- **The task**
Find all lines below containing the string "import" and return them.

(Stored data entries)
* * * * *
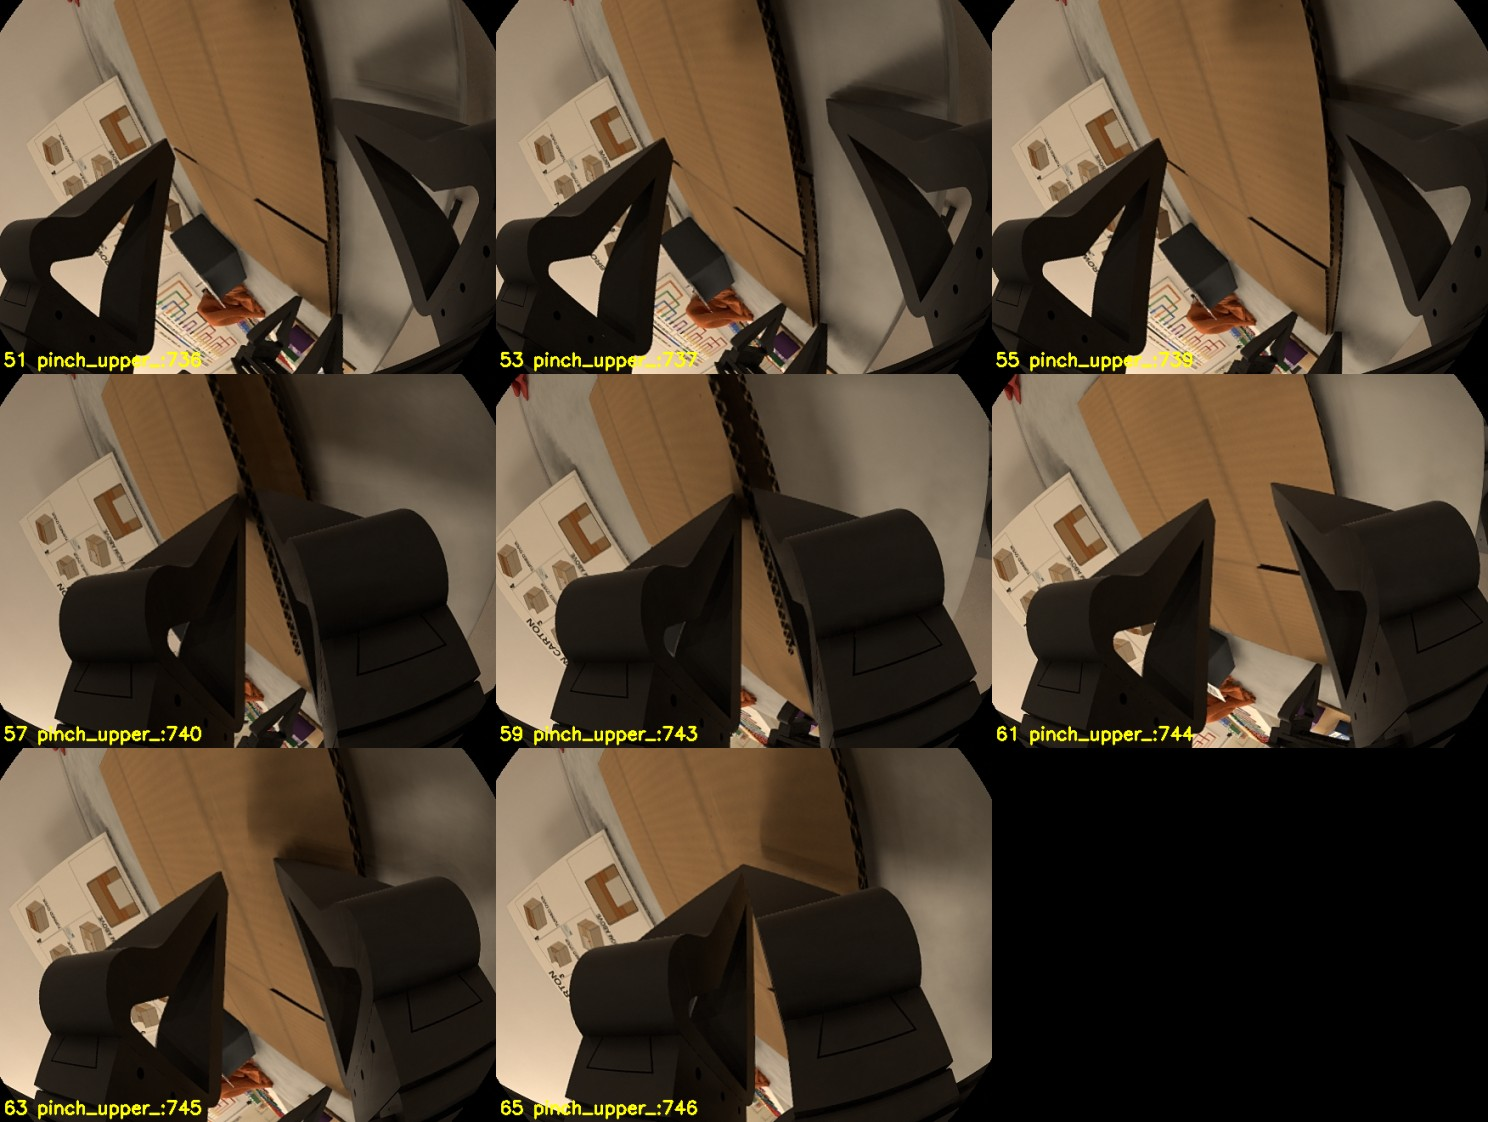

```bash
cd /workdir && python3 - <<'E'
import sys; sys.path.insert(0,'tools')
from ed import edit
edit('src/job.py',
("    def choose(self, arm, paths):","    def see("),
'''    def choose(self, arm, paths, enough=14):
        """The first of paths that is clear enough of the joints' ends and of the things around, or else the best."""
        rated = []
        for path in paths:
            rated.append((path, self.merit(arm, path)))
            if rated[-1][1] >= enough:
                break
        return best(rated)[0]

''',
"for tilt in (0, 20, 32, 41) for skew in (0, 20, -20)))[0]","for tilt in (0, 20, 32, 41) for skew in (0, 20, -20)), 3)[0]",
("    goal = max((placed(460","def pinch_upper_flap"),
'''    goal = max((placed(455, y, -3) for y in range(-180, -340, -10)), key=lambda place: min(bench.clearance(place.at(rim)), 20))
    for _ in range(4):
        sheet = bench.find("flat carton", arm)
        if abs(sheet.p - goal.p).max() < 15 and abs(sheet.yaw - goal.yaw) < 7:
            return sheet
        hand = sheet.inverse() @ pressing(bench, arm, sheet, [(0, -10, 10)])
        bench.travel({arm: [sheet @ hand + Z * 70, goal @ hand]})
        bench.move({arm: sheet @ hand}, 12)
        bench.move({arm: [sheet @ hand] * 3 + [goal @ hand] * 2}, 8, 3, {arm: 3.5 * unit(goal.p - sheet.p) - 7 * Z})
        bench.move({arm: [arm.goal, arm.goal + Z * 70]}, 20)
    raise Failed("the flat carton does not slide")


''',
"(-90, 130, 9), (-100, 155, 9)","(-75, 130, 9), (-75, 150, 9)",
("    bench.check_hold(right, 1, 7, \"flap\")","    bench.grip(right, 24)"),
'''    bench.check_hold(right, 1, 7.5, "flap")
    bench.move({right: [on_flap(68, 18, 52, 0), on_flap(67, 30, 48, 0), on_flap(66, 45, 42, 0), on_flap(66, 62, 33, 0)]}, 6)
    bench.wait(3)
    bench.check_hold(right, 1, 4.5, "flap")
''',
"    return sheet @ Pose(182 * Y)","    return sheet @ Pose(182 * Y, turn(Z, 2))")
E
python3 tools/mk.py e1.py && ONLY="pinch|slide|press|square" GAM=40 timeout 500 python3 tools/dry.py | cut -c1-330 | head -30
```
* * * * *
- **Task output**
import sys; sys.path.insert(0,'tools')
from ed import edit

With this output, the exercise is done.